Access and egress to a place of work can also be work at height. The work at height regulations under the h
Health and Safety acts place an onus on employers to ensure that the work is properly planned and organised.

In advance of starting work, each situation should be assessed to determine the best method for obtaining access to the elevated position where the work needs to done.

These are the main factors you should take into consideration during this assessment:

* How long do you estimate the activity will take?
* How complex is the task?
* How many component parts need to be handled?
* How big and heavy are they?
* How high above ground level is the work be done?
* How much moving around horizontally will be necessary at an elevated position?
* What kind of access equipment is available?
* Is any additional equipment required for safe and economic working?
* Is it necessary to use a hydraulic platform?
* Are suitably trained and experienced personnel available?
* How much supervision will be required?

The work method must be discussed with all personnel and documented in a method statement.

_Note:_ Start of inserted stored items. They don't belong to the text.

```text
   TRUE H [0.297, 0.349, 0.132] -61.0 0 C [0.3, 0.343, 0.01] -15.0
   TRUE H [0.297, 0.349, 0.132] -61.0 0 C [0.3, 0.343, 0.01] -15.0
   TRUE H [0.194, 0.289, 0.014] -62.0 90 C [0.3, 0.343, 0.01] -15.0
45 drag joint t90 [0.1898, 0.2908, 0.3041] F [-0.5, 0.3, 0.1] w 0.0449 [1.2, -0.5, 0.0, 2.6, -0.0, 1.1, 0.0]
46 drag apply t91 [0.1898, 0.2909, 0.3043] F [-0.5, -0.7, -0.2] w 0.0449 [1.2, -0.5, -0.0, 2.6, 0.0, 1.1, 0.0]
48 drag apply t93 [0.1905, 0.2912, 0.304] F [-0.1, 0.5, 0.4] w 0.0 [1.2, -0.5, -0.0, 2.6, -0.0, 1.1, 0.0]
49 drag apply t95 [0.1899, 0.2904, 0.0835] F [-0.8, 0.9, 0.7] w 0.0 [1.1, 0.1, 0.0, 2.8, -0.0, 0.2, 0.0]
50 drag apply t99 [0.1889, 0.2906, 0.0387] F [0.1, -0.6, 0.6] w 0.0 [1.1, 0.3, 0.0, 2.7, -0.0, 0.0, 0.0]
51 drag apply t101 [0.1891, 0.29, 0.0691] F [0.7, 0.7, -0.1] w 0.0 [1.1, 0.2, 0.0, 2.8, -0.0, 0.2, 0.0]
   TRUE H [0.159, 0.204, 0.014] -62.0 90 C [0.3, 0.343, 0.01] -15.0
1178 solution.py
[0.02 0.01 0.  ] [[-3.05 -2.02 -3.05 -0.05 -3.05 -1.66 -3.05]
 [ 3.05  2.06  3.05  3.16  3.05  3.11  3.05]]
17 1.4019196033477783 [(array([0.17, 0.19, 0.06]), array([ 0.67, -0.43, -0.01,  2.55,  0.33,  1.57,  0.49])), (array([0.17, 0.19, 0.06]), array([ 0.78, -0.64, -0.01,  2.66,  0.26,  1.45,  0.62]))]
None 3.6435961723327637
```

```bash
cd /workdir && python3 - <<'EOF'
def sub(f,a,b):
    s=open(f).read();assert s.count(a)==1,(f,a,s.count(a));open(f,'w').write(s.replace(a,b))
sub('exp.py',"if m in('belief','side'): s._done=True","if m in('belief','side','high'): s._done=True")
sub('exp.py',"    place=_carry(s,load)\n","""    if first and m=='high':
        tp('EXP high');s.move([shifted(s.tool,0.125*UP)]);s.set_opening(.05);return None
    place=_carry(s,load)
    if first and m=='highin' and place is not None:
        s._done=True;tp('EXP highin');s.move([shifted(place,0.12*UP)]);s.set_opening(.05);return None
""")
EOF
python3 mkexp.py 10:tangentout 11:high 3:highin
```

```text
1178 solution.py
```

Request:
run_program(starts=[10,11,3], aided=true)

The equipment to be considered could include:

* Trestles
* Ladders
* Hydraulic working platforms
* Mobile tower scaffolds
* Safety harnesses

All equipment should be inspected prior to use and used only in accordance with the standard operating procedures. Items such as hydraulic working platforms should only be used by trained personnel. All equipment should be included in the risk assessment documents and signed off by all users in the method statement.

The risk assessment should include a careful examination of what harm could be caused from working at height with a view to taking the effective steps to reduce the likelihood of this harm occurring, either through avoiding the activity or, where this is not reasonably practicable, by carrying it out in a safe manner using work equipment that is appropriate to the task and the level of risk.